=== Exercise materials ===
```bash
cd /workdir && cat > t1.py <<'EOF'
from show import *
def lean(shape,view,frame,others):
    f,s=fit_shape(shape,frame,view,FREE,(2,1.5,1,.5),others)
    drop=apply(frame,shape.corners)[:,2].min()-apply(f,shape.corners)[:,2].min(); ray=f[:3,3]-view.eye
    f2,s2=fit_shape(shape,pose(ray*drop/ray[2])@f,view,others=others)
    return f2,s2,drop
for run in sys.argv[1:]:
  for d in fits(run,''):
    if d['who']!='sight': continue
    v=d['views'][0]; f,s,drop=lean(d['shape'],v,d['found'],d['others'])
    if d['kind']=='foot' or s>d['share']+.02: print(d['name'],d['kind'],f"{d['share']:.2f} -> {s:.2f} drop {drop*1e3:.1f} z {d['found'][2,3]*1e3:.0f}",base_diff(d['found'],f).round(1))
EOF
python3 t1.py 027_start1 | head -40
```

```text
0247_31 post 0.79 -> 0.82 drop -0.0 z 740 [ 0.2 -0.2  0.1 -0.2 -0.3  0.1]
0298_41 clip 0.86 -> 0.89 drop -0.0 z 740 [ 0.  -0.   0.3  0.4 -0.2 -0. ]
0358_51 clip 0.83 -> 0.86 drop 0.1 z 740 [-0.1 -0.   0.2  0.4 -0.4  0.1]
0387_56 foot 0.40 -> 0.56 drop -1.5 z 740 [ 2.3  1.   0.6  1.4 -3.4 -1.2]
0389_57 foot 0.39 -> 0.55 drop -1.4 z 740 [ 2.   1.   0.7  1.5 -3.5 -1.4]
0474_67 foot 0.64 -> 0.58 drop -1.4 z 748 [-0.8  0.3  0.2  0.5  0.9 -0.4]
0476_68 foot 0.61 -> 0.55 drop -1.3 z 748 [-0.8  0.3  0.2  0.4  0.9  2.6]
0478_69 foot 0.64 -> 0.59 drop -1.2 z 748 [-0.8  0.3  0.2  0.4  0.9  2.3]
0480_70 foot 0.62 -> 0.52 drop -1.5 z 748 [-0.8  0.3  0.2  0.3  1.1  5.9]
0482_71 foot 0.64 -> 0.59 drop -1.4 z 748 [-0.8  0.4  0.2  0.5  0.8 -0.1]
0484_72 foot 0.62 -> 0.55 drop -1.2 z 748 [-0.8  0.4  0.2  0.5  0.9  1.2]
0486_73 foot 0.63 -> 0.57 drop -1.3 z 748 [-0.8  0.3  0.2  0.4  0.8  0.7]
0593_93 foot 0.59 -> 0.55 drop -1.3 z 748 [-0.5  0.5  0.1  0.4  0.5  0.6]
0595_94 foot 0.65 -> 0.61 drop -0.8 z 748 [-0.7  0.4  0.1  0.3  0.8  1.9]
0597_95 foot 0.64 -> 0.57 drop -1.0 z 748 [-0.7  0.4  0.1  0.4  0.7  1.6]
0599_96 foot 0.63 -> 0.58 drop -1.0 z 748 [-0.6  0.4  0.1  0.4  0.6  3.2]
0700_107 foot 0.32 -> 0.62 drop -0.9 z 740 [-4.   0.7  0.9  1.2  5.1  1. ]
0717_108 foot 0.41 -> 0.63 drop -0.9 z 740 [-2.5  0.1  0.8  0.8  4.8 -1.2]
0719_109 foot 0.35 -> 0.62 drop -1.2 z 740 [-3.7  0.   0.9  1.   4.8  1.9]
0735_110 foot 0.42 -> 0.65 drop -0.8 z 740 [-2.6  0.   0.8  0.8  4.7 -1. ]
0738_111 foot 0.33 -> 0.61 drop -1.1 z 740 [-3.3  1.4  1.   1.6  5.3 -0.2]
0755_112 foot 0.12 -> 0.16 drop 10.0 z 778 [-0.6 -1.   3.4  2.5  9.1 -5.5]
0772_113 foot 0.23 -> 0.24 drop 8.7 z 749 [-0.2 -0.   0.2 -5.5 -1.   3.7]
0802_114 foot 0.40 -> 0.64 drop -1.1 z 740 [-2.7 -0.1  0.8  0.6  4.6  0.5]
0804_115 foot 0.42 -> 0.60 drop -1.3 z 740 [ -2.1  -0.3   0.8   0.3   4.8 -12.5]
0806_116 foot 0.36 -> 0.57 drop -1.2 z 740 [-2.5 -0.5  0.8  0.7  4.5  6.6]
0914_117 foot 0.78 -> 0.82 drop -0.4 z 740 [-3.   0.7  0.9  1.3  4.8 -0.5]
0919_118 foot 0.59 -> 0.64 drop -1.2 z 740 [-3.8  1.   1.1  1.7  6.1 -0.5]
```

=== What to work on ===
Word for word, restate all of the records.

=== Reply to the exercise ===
```bash
cd /workdir && cat > t1.py <<'EOF'
from show import *
def lean(shape,view,frame,others):
    f,s=fit_shape(shape,frame,view,FREE,(2,1.5,1,.5),others)
    drop=apply(frame,shape.corners)[:,2].min()-apply(f,shape.corners)[:,2].min(); ray=f[:3,3]-view.eye
    f2,s2=fit_shape(shape,pose(ray*drop/ray[2])@f,view,others=others)
    return f2,s2,drop
for run in sys.argv[1:]:
  for d in fits(run,''):
    if d['who']!='sight': continue
    v=d['views'][0]; f,s,drop=lean(d['shape'],v,d['found'],d['others'])
    if d['kind']=='foot' or s>d['share']+.02: print(d['name'],d['kind'],f"{d['share']:.2f} -> {s:.2f} drop {drop*1e3:.1f} z {d['found'][2,3]*1e3:.0f}",base_diff(d['found'],f).round(1))
EOF
python3 t1.py 027_start1 | head -40
```

```text
0247_31 post 0.79 -> 0.82 drop -0.0 z 740 [ 0.2 -0.2  0.1 -0.2 -0.3  0.1]
0298_41 clip 0.86 -> 0.89 drop -0.0 z 740 [ 0.  -0.   0.3  0.4 -0.2 -0. ]
0358_51 clip 0.83 -> 0.86 drop 0.1 z 740 [-0.1 -0.   0.2  0.4 -0.4  0.1]
0387_56 foot 0.40 -> 0.56 drop -1.5 z 740 [ 2.3  1.   0.6  1.4 -3.4 -1.2]
0389_57 foot 0.39 -> 0.55 drop -1.4 z 740 [ 2.   1.   0.7  1.5 -3.5 -1.4]
0474_67 foot 0.64 -> 0.58 drop -1.4 z 748 [-0.8  0.3  0.2  0.5  0.9 -0.4]
0476_68 foot 0.61 -> 0.55 drop -1.3 z 748 [-0.8  0.3  0.2  0.4  0.9  2.6]
0478_69 foot 0.64 -> 0.59 drop -1.2 z 748 [-0.8  0.3  0.2  0.4  0.9  2.3]
0480_70 foot 0.62 -> 0.52 drop -1.5 z 748 [-0.8  0.3  0.2  0.3  1.1  5.9]
0482_71 foot 0.64 -> 0.59 drop -1.4 z 748 [-0.8  0.4  0.2  0.5  0.8 -0.1]
0484_72 foot 0.62 -> 0.55 drop -1.2 z 748 [-0.8  0.4  0.2  0.5  0.9  1.2]
0486_73 foot 0.63 -> 0.57 drop -1.3 z 748 [-0.8  0.3  0.2  0.4  0.8  0.7]
0593_93 foot 0.59 -> 0.55 drop -1.3 z 748 [-0.5  0.5  0.1  0.4  0.5  0.6]
0595_94 foot 0.65 -> 0.61 drop -0.8 z 748 [-0.7  0.4  0.1  0.3  0.8  1.9]
0597_95 foot 0.64 -> 0.57 drop -1.0 z 748 [-0.7  0.4  0.1  0.4  0.7  1.6]
0599_96 foot 0.63 -> 0.58 drop -1.0 z 748 [-0.6  0.4  0.1  0.4  0.6  3.2]
0700_107 foot 0.32 -> 0.62 drop -0.9 z 740 [-4.   0.7  0.9  1.2  5.1  1. ]
0717_108 foot 0.41 -> 0.63 drop -0.9 z 740 [-2.5  0.1  0.8  0.8  4.8 -1.2]
0719_109 foot 0.35 -> 0.62 drop -1.2 z 740 [-3.7  0.   0.9  1.   4.8  1.9]
0735_110 foot 0.42 -> 0.65 drop -0.8 z 740 [-2.6  0.   0.8  0.8  4.7 -1. ]
0738_111 foot 0.33 -> 0.61 drop -1.1 z 740 [-3.3  1.4  1.   1.6  5.3 -0.2]
0755_112 foot 0.12 -> 0.16 drop 10.0 z 778 [-0.6 -1.   3.4  2.5  9.1 -5.5]
0772_113 foot 0.23 -> 0.24 drop 8.7 z 749 [-0.2 -0.   0.2 -5.5 -1.   3.7]
0802_114 foot 0.40 -> 0.64 drop -1.1 z 740 [-2.7 -0.1  0.8  0.6  4.6  0.5]
0804_115 foot 0.42 -> 0.60 drop -1.3 z 740 [ -2.1  -0.3   0.8   0.3   4.8 -12.5]
0806_116 foot 0.36 -> 0.57 drop -1.2 z 740 [-2.5 -0.5  0.8  0.7  4.5  6.6]
0914_117 foot 0.78 -> 0.82 drop -0.4 z 740 [-3.   0.7  0.9  1.3  4.8 -0.5]
0919_118 foot 0.59 -> 0.64 drop -1.2 z 740 [-3.8  1.   1.1  1.7  6.1 -0.5]
```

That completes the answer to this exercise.